6. The iron ore dust suppression and crushing device according to claim 5, wherein the material distribution assembly comprises a first material distribution bin (301), a first support frame (302), a material suction frame (303), a first rotating frame (304), a second material distribution bin (305), a third motor (306), a fourth motor (307), a first screw rod (308), a first sliding block (309), a first electric cylinder (310) and a fifth motor (311), wherein the first support frame (302), the second material distribution bin (305) and the third motor (306) are fixedly arranged on the support seat (101), the first rotating frame (304) is fixedly arranged on an output shaft of the third motor (306), the first material distribution bin (301) is fixedly arranged on the first rotating frame (304), the fourth motor (307) is arranged on the first support frame (302), the first sliding block (309) is slidably arranged in the first support frame (302), the first screw rod (308) is rotatably arranged in the first support frame (302), the first screw rod (308) and the fifth motor (309) are fixedly connected through threads, the first motor (308) and the fourth motor (307) are fixedly connected with the first electric cylinder (310), the fifth motor (307) is fixedly arranged on the first electric cylinder (310), a plurality of electromagnetic rods are arranged on the suction frame (303), and the first distributing bin (301) is provided with four distributing bins which are distributed on the supporting seat (101) in a square shape.
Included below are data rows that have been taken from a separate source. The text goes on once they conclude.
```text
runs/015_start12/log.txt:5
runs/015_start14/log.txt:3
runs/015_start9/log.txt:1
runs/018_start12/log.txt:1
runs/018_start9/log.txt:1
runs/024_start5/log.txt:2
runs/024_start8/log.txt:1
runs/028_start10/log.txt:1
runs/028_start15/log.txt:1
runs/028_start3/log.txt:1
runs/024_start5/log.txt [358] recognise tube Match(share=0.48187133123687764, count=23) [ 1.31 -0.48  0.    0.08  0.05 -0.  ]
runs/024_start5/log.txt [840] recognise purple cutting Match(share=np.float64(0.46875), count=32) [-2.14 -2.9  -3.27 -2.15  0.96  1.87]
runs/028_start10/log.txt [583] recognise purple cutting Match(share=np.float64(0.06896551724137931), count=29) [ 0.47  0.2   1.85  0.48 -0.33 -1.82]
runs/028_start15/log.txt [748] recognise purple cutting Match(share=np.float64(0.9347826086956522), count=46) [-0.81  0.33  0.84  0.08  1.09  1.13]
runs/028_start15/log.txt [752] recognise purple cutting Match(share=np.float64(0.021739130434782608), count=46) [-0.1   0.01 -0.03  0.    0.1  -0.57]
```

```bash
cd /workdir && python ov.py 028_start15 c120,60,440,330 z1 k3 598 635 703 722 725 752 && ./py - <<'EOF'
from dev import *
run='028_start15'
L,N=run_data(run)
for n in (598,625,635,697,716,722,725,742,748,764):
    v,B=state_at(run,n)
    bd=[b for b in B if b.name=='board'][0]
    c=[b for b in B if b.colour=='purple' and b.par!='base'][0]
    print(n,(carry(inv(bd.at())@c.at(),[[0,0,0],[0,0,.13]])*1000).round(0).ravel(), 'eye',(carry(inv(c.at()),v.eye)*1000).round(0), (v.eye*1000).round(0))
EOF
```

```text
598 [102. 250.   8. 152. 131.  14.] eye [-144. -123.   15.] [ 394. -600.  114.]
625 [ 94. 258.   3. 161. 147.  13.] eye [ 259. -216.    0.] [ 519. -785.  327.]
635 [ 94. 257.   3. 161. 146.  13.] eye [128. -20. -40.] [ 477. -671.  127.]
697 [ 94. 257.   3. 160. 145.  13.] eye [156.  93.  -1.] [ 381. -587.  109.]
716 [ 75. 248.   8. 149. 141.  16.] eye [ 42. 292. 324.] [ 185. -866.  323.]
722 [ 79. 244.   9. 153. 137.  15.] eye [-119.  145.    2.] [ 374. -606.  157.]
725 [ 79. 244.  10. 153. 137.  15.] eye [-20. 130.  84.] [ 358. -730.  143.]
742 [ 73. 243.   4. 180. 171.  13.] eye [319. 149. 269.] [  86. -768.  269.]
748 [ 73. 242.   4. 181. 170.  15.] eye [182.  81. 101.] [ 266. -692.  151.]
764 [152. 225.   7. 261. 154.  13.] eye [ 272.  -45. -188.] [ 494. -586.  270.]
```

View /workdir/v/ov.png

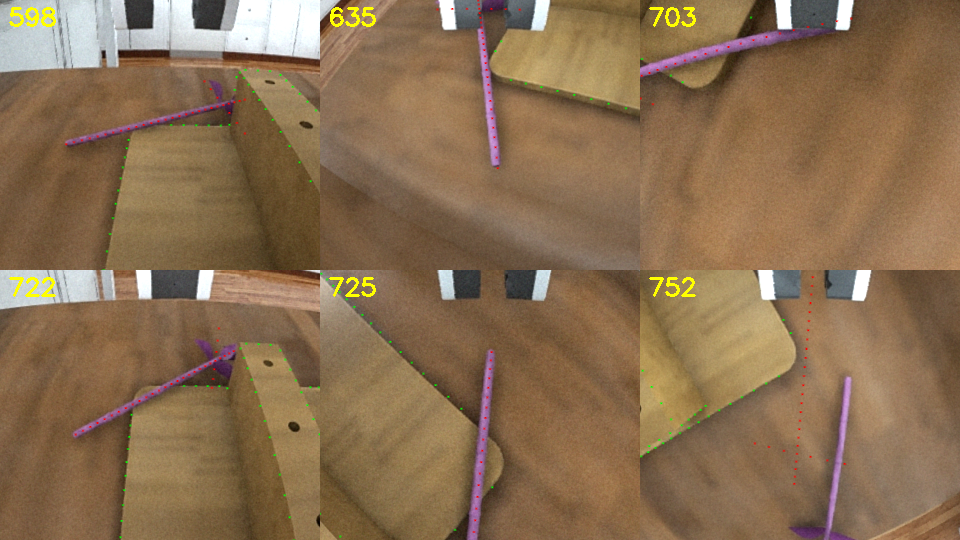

7. The iron ore dust suppression and crushing device according to claim 6, wherein the dust collection assembly comprises a dust collector assembly (401), a support rod four (402), an electric cylinder two (403), a dust collection box (404) and a dust collection pipe (405), wherein the dust collector assembly (401) and the support rod four (402) are fixedly installed on the support base (101), the electric cylinder two (403) is fixedly installed on the support rod four (402), the dust collection box (404) is fixedly installed on a piston rod of the electric cylinder two (403), one end of the dust collection pipe (405) is communicated with the dust collector assembly (401), and the other end of the dust collection pipe (405) is communicated with the dust collection box (404).

8. An iron ore dust suppression and crushing device according to claim 7, wherein detachable drawers are arranged on the first distributing bin (301), the second distributing bin (305) and the dust collector assembly (401).